SW managed is going to be lower power, since it's effectively behaving like a 2nd level set of registers. You only access the particular cells you need, and you don't do the tag check. It could be faster since you don't have any TLB on the critical path or the tag check.

Intel has lots of experience building fast and low-power caches. Let me address these two issues separately (although they are intertwined).

First, latency. The full tag check can be done off the critical path. That is, the tag array lookup is done in parallel with the data array lookup. In a direct-mapped cache, this is easy to do. For a set-associative cache you need to know where to look (or do a *really* wide lookup in the data array, which is not low power). One way to do this is have a partial tag array. A partial tag array keeps just enough bits to usually know where in the data array to look in most cases. This partial tag array is really small, so it can accessed really quickly before the data array lookup. Such a structure can be highly accurate and low power. You still need to do the fully tag and TLB lookups, but these can be done in parallel with the data array access.

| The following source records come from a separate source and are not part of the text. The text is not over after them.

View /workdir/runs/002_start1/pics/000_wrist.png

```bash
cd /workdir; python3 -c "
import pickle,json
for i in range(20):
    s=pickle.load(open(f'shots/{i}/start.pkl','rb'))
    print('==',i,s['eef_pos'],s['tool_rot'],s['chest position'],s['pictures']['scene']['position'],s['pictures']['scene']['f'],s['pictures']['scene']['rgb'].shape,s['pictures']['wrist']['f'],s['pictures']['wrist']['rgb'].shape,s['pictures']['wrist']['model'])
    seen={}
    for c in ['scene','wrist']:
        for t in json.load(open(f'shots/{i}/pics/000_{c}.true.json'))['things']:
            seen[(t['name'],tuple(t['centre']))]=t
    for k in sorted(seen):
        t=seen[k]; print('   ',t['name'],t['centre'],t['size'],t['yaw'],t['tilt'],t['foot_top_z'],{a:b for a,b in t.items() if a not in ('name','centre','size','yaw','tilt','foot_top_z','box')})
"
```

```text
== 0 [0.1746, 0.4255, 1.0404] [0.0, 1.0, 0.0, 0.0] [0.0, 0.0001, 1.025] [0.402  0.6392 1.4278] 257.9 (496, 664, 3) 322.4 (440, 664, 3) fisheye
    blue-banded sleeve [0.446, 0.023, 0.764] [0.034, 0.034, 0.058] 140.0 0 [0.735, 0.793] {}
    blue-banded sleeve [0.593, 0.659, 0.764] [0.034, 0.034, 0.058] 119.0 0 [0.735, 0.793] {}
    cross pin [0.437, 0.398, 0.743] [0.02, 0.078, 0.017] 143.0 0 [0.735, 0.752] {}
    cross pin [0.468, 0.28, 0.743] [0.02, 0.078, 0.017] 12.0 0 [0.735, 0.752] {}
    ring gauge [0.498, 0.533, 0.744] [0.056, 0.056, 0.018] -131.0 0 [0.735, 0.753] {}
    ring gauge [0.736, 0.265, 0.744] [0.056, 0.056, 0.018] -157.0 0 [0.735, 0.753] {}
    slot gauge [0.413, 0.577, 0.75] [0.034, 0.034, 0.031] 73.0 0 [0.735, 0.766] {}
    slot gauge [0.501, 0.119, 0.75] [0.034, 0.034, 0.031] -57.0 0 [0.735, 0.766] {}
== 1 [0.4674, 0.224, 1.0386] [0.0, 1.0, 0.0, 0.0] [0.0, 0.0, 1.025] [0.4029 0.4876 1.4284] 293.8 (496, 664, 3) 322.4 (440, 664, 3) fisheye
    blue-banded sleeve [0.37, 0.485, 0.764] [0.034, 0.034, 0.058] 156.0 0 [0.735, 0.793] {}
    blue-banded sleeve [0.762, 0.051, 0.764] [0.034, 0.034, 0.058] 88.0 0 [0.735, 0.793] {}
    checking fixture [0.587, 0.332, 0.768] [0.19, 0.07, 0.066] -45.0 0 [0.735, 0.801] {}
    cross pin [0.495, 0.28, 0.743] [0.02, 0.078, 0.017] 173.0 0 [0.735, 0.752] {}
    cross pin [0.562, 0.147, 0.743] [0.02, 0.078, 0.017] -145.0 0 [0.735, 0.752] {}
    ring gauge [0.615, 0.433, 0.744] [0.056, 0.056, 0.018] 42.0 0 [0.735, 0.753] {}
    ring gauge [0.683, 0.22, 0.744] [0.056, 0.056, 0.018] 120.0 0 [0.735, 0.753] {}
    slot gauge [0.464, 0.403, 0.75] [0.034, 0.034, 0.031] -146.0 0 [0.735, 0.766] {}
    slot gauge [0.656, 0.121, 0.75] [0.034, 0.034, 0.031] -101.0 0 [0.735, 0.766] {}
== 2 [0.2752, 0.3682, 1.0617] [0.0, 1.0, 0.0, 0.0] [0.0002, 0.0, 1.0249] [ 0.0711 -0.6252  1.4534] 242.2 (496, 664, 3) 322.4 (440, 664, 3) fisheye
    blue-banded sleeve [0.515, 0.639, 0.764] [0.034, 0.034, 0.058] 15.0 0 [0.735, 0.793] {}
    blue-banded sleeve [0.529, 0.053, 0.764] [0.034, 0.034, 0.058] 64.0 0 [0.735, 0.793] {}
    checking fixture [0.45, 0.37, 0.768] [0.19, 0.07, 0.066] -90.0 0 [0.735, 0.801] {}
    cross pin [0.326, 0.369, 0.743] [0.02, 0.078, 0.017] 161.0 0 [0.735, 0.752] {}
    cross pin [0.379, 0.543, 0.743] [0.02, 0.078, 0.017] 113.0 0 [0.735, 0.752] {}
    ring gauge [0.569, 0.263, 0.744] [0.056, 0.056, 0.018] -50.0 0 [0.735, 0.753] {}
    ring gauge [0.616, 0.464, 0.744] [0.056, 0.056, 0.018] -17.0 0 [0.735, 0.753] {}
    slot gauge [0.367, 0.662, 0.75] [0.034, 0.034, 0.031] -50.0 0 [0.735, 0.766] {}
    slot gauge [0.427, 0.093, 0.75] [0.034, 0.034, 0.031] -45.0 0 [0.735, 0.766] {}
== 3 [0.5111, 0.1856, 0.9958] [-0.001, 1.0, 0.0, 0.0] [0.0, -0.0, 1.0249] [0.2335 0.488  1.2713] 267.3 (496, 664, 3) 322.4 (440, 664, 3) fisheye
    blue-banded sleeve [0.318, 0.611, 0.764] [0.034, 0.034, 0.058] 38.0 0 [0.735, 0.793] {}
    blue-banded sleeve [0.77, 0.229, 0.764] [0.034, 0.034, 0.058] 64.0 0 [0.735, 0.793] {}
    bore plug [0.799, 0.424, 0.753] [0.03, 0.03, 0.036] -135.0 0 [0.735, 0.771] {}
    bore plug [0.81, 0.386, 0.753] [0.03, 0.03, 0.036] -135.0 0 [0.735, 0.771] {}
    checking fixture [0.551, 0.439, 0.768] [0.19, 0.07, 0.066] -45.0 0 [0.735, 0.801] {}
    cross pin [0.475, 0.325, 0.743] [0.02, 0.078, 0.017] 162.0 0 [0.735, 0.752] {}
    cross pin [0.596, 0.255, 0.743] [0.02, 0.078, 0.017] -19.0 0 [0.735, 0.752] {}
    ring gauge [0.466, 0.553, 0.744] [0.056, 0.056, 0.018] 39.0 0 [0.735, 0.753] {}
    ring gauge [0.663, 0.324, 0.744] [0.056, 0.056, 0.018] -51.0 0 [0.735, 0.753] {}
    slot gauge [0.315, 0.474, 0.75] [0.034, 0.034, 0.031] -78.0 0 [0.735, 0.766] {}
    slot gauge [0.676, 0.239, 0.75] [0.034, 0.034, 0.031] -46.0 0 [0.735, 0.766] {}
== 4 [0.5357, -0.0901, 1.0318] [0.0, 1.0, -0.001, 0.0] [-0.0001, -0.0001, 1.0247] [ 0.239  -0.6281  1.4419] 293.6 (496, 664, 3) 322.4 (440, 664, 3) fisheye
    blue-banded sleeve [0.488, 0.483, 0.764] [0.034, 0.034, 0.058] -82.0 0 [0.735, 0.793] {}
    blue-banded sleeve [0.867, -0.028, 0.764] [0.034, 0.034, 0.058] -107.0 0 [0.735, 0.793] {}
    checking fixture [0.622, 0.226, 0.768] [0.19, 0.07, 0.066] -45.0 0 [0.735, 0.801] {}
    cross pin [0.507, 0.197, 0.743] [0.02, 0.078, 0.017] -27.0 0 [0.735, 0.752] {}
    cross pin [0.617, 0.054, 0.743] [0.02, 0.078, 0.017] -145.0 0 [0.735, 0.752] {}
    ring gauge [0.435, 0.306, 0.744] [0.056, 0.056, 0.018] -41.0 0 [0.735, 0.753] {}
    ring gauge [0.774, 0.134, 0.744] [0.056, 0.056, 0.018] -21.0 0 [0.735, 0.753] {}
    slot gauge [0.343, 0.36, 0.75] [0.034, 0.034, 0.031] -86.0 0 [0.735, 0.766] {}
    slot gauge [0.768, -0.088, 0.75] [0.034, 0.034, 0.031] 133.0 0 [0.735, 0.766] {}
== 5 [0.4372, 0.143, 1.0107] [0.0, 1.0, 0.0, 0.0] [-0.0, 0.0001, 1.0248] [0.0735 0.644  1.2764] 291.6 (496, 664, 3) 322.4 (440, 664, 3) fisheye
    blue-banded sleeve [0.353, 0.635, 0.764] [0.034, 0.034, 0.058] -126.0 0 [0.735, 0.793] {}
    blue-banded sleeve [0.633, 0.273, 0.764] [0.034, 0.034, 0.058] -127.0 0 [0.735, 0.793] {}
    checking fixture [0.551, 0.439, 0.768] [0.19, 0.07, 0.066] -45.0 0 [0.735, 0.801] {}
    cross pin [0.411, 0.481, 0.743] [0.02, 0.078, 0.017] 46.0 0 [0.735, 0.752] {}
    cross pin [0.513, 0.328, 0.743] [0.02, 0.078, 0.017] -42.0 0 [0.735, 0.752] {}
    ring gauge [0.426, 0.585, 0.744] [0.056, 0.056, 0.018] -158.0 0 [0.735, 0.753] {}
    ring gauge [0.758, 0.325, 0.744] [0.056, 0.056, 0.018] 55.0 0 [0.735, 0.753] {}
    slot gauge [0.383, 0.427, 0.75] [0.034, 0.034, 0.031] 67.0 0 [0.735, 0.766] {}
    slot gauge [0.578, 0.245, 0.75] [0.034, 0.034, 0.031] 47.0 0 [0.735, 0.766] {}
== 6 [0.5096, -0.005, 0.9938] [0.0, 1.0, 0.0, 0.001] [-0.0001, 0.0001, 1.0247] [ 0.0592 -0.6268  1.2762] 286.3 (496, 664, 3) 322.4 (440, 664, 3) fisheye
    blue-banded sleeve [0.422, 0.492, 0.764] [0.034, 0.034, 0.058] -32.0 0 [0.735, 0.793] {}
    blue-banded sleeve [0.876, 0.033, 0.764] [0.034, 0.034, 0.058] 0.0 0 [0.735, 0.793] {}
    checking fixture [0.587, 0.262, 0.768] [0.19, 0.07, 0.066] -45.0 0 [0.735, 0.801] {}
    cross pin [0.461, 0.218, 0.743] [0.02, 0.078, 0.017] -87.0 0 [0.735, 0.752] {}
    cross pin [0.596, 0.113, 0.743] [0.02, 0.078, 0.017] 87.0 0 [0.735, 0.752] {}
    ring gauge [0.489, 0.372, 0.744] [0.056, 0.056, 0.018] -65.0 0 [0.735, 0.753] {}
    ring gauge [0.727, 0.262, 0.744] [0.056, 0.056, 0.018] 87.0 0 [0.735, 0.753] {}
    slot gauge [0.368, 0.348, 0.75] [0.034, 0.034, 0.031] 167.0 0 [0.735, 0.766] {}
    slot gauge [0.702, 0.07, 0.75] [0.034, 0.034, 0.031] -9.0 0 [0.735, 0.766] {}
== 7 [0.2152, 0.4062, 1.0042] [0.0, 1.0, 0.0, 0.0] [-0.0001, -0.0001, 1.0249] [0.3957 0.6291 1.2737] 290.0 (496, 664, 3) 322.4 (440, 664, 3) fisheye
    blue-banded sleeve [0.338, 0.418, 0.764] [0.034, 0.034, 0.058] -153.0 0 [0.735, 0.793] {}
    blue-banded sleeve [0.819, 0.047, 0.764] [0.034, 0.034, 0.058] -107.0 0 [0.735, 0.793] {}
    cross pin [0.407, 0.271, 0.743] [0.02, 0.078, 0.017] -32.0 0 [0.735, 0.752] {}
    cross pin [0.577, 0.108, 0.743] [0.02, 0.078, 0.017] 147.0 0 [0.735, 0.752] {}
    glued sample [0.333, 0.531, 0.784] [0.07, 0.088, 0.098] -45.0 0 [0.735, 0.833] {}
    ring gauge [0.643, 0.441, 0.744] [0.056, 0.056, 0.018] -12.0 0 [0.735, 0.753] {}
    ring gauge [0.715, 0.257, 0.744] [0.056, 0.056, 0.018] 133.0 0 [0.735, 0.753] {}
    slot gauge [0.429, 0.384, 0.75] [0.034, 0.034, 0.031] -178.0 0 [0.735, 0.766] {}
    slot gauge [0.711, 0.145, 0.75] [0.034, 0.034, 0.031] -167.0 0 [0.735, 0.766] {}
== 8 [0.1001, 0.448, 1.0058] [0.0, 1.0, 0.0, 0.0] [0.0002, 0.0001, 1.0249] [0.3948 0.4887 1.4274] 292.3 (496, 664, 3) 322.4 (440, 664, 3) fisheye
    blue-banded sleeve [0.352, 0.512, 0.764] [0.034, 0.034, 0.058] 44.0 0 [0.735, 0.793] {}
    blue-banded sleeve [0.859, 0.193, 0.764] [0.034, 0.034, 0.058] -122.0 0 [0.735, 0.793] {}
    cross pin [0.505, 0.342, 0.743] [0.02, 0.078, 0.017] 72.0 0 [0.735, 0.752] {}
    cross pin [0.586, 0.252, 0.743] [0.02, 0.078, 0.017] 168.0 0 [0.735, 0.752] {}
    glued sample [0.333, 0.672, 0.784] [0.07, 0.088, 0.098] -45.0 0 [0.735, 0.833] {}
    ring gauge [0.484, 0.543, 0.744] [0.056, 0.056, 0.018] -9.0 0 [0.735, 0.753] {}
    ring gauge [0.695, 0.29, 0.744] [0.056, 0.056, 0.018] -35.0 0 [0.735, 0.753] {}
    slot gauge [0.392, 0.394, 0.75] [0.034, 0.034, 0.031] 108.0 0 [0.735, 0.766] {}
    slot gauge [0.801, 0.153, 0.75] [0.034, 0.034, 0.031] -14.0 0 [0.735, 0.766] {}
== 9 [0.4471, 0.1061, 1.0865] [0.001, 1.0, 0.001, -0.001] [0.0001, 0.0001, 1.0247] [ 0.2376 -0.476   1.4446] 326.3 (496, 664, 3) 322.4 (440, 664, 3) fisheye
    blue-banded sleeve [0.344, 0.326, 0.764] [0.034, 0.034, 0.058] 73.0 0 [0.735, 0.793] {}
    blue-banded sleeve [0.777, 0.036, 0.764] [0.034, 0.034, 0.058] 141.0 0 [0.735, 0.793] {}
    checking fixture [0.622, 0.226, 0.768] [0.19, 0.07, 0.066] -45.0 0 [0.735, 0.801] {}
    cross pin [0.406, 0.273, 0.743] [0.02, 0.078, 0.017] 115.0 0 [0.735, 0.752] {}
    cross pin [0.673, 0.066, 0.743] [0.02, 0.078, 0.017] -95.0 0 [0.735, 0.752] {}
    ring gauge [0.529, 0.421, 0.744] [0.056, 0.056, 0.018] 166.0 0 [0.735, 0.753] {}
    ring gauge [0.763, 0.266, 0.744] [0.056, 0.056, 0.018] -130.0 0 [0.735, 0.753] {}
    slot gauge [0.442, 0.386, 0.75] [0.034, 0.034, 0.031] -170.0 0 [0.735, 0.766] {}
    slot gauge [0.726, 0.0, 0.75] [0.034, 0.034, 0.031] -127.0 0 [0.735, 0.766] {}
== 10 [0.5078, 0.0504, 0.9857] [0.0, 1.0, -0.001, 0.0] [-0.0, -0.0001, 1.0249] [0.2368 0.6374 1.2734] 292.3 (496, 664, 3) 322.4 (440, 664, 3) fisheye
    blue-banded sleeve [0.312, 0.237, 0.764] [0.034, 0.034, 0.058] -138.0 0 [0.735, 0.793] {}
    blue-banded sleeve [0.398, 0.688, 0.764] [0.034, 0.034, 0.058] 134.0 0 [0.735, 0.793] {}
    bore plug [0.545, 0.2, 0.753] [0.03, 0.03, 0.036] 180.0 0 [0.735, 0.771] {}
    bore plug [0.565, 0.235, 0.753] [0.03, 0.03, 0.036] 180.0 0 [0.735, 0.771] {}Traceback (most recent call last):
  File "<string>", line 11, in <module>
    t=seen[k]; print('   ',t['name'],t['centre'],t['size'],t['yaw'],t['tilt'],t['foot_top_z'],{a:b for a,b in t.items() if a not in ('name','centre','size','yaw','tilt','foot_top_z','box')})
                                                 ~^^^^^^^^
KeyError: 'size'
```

Another option is to just add a cycle of latency to the cache lookups (but still have it fully pipelined). Between smart compiler scheduling (putting independent instructions in the shadow of the load) plus the hardware multithreading, I suspect the CPUs will still be fully utilized even if the cache has an extra cycle of latency (remember, GPU is about overall throughput and not so much about the latency of an individual thread).

Ok, what about the power implications? As tags are only a few dozen bits, doing a tag lookup and comparison is small in comparison to reading out a 64-byte (512-bit) vector register out of the cache. The same is true with the TLB lookup. Especially as these lookups can be done off the critical path, the transistors used for those lookups can be slower (and thus use less dynamic and static power).

So, yes, a hardware-managed cache might have a little higher latency and use just a little more power. I think this price is a reasonable one to pay to avoid explicit memory transfer operations and to have the option of the programming models enabled by hardware caches and global on-chip cache coherence.
 
In addition to that, my 2x estimate was (as I mentioned when I gave it) probably substantially too optimistic.

Yea, the 2x for defect tolerance was too optimistic (but optimistic in a way that makes your earlier estimate more conservative, which I appreciate).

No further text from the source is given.